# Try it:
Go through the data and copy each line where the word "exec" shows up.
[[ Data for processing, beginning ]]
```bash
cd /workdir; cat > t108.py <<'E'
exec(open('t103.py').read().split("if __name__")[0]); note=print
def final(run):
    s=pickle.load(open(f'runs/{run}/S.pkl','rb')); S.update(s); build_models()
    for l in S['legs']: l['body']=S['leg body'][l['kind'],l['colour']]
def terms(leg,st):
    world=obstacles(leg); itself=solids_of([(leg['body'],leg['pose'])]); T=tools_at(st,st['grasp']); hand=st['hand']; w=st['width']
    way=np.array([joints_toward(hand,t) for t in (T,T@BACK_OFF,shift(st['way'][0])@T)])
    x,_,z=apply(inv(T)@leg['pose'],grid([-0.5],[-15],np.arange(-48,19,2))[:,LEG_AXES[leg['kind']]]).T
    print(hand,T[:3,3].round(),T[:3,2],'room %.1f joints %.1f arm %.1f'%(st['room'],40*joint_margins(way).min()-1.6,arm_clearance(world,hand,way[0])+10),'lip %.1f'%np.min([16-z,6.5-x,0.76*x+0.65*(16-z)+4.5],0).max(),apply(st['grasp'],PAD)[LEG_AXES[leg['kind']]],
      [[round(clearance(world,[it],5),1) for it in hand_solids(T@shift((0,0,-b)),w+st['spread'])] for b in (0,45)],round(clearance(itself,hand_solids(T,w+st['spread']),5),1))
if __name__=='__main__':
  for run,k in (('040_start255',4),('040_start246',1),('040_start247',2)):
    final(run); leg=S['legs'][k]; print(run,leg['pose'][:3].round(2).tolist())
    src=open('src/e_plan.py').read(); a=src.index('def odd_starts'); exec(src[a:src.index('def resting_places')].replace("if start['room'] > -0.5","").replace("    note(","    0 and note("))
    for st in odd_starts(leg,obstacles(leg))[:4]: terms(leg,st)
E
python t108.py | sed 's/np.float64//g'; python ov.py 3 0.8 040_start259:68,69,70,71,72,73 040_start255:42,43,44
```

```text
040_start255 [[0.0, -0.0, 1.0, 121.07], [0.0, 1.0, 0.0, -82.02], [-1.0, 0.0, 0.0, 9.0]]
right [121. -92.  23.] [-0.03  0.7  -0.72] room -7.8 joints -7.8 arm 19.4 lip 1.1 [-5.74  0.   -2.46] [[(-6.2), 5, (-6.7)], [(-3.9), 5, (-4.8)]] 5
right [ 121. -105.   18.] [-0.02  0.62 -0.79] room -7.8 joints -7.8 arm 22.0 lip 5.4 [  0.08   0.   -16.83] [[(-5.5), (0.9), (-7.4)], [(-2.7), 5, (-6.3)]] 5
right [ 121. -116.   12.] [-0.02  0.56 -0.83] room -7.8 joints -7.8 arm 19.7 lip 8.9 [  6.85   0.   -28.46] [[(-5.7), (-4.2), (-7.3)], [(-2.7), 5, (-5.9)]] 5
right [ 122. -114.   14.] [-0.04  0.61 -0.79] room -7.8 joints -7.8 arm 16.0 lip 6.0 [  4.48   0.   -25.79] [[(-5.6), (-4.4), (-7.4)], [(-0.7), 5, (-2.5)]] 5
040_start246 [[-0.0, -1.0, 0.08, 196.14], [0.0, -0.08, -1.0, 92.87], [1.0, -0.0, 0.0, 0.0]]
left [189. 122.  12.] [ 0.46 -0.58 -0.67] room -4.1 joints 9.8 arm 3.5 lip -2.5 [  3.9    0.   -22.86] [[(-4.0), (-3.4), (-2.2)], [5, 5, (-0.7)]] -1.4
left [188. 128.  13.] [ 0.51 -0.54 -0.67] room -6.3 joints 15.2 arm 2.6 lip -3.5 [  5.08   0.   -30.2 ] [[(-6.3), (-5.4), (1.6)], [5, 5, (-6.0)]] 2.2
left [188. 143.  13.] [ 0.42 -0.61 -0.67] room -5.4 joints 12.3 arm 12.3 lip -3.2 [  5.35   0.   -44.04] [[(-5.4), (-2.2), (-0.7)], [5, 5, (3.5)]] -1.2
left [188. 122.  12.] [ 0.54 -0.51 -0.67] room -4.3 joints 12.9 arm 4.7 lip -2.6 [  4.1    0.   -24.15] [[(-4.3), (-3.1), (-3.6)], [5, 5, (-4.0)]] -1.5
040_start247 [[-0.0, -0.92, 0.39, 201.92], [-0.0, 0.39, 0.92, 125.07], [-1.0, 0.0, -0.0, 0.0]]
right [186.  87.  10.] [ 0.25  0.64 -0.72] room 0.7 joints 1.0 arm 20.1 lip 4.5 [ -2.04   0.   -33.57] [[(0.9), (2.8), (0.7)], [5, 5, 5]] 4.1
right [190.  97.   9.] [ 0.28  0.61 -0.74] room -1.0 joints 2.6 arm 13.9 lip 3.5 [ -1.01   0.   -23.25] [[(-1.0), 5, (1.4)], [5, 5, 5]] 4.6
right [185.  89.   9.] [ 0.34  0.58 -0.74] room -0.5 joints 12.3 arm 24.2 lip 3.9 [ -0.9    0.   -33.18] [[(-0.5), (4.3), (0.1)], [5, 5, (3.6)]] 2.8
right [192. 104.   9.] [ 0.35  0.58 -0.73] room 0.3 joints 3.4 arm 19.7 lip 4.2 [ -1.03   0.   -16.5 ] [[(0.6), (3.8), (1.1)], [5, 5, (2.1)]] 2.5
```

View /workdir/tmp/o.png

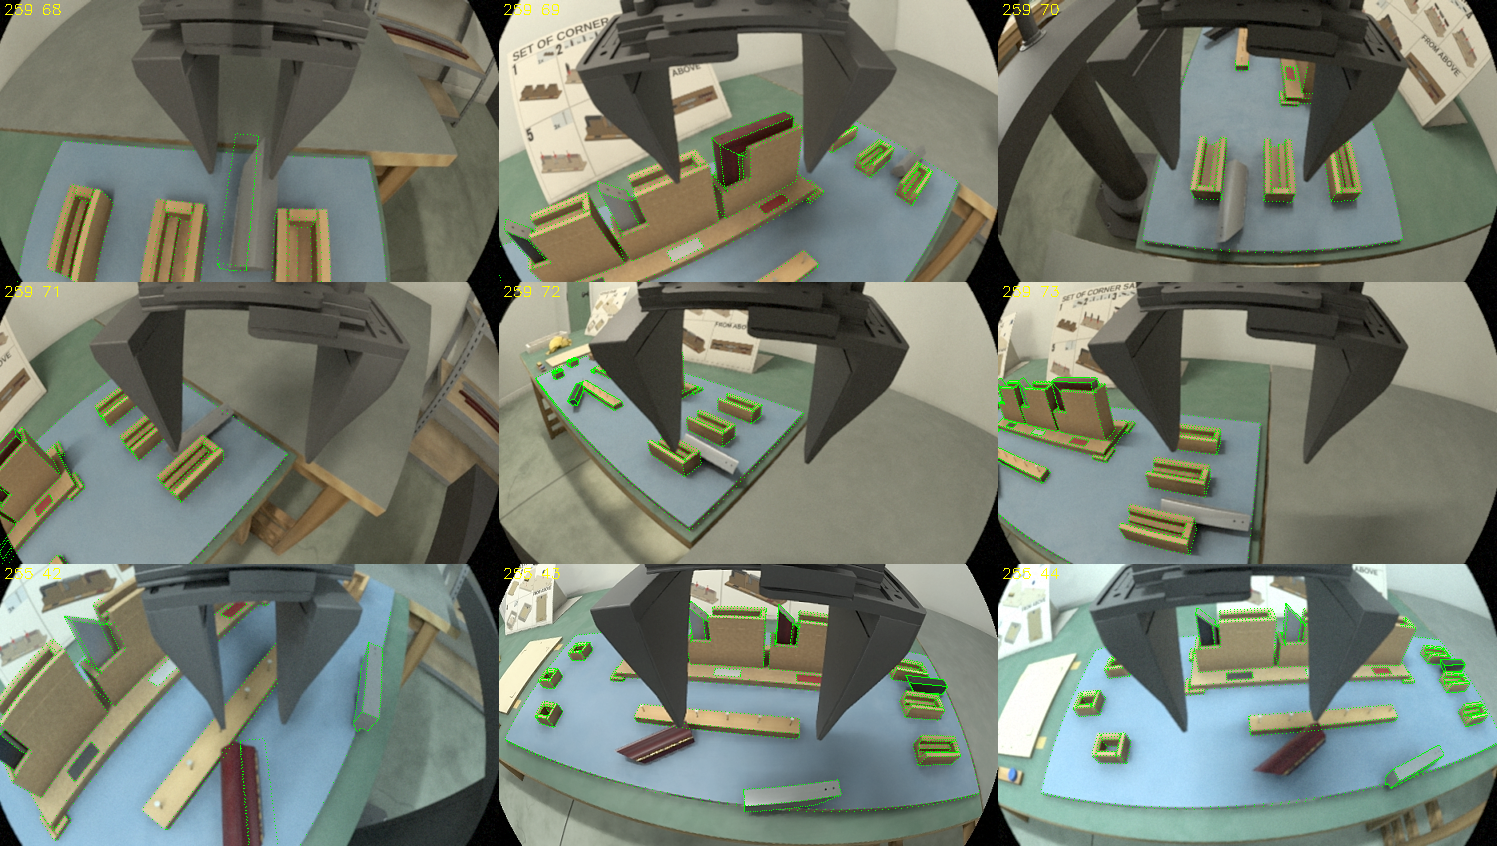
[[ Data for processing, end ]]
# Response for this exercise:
exec(open('t103.py').read().split("if __name__")[0]); note=print
    src=open('src/e_plan.py').read(); a=src.index('def odd_starts'); exec(src[a:src.index('def resting_places')].replace("if start['room'] > -0.5","").replace("    note(","    0 and note("))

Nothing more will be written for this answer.